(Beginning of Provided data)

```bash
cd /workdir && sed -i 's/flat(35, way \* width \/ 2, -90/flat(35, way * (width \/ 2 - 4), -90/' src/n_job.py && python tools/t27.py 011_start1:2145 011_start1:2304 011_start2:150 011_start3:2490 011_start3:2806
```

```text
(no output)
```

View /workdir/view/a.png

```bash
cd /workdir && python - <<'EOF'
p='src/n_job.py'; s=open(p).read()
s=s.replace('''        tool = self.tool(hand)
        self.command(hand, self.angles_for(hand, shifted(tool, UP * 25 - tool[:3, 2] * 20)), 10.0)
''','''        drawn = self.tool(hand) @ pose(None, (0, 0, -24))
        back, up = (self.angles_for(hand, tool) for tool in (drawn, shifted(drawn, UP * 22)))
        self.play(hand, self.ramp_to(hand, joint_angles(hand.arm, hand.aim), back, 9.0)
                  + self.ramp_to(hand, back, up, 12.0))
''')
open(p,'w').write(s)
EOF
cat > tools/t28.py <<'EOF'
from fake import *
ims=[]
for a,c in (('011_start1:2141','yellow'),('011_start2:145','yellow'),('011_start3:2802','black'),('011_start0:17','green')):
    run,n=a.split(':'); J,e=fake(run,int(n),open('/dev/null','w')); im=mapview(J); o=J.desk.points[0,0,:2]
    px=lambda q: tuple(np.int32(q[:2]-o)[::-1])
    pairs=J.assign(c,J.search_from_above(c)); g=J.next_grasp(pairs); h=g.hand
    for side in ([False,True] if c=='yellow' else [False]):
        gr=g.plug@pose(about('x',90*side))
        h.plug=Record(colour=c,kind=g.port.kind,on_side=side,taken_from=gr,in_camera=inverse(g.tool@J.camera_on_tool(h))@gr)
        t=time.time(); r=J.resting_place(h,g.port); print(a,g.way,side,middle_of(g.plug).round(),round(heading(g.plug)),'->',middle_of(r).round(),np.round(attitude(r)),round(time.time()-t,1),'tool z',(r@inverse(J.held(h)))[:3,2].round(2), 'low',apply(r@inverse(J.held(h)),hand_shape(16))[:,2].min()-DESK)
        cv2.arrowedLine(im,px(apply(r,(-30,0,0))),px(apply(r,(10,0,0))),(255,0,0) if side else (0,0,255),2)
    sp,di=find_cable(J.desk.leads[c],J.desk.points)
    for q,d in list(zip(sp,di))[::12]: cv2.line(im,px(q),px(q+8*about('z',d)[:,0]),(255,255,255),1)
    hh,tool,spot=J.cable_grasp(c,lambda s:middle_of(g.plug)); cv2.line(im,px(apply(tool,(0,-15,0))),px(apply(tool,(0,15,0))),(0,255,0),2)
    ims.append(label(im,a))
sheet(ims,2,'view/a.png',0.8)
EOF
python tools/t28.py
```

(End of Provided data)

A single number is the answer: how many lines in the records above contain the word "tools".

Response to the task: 3